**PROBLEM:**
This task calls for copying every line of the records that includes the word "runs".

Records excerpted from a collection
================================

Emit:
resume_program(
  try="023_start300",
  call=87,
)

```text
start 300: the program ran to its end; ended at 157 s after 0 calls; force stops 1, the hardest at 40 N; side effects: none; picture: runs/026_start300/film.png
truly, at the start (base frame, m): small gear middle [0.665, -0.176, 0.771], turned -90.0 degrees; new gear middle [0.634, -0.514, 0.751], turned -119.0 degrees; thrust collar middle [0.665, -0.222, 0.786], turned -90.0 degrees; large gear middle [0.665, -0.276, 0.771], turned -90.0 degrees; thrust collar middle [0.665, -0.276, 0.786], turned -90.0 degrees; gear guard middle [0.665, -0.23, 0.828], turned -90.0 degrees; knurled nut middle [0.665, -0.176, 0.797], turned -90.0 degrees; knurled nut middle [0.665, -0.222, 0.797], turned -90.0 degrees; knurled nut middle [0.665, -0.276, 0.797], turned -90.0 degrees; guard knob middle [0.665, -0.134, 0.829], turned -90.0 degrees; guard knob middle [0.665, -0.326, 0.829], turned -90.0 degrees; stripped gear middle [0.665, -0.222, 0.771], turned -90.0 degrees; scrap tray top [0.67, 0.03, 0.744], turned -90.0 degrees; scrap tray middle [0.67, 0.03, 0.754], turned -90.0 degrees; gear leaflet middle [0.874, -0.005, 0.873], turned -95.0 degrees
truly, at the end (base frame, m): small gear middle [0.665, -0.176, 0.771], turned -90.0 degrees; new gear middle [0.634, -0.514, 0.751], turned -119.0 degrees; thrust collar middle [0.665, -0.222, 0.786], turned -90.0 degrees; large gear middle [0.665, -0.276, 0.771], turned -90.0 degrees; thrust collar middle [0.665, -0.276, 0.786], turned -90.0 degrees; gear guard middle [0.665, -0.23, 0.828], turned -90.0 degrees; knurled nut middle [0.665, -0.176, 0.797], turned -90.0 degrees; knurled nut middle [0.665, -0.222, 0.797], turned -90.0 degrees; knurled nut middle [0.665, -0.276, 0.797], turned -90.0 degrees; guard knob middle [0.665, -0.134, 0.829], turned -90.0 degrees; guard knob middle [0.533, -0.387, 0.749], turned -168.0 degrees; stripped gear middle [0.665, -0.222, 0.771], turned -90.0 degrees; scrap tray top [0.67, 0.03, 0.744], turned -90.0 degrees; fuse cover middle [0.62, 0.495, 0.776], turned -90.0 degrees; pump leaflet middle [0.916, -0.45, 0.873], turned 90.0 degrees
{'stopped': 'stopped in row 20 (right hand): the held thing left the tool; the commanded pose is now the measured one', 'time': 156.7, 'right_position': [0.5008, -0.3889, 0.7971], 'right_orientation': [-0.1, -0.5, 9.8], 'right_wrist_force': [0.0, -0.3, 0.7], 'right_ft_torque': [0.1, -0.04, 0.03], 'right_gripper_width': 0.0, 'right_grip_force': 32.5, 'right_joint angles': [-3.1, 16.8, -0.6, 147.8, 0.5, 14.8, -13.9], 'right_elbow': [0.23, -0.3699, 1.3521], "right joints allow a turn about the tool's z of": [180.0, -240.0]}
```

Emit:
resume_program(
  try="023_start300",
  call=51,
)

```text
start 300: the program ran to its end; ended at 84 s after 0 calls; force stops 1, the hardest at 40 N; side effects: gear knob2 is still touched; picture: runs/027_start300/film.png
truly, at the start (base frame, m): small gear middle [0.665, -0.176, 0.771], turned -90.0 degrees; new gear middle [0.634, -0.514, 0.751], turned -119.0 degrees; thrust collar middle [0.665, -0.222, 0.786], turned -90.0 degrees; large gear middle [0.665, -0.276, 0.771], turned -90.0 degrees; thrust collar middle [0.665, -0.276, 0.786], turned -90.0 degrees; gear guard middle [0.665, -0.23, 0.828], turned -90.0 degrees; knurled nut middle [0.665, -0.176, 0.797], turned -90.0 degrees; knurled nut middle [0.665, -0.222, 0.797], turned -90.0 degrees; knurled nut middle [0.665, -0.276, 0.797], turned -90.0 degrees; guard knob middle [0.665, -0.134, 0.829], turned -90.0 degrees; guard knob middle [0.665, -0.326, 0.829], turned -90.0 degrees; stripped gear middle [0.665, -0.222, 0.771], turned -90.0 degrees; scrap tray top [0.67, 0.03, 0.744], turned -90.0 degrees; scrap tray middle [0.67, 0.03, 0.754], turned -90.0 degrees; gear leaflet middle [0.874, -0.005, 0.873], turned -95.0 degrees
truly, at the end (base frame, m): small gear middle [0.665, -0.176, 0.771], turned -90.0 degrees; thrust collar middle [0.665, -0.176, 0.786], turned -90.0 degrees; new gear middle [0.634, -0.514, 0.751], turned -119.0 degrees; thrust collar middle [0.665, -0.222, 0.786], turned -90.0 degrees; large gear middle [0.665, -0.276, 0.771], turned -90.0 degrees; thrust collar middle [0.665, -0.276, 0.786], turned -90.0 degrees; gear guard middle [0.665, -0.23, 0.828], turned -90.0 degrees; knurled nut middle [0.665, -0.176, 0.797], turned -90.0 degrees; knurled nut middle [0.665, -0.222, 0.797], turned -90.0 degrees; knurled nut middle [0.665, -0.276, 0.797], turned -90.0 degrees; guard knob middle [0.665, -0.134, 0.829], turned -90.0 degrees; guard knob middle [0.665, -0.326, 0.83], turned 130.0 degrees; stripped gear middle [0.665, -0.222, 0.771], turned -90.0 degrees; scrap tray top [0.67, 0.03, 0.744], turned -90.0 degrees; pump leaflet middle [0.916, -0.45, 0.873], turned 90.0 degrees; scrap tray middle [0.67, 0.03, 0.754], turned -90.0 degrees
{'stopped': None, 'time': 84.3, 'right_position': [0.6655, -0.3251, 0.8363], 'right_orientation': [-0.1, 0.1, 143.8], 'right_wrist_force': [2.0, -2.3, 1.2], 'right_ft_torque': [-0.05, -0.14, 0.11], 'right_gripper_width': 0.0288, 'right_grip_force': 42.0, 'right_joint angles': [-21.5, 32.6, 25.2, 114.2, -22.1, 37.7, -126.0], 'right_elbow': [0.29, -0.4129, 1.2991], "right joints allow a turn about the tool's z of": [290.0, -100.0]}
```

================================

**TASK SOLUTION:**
start 300: the program ran to its end; ended at 157 s after 0 calls; force stops 1, the hardest at 40 N; side effects: none; picture: runs/026_start300/film.png
start 300: the program ran to its end; ended at 84 s after 0 calls; force stops 1, the hardest at 40 N; side effects: gear knob2 is still touched; picture: runs/027_start300/film.png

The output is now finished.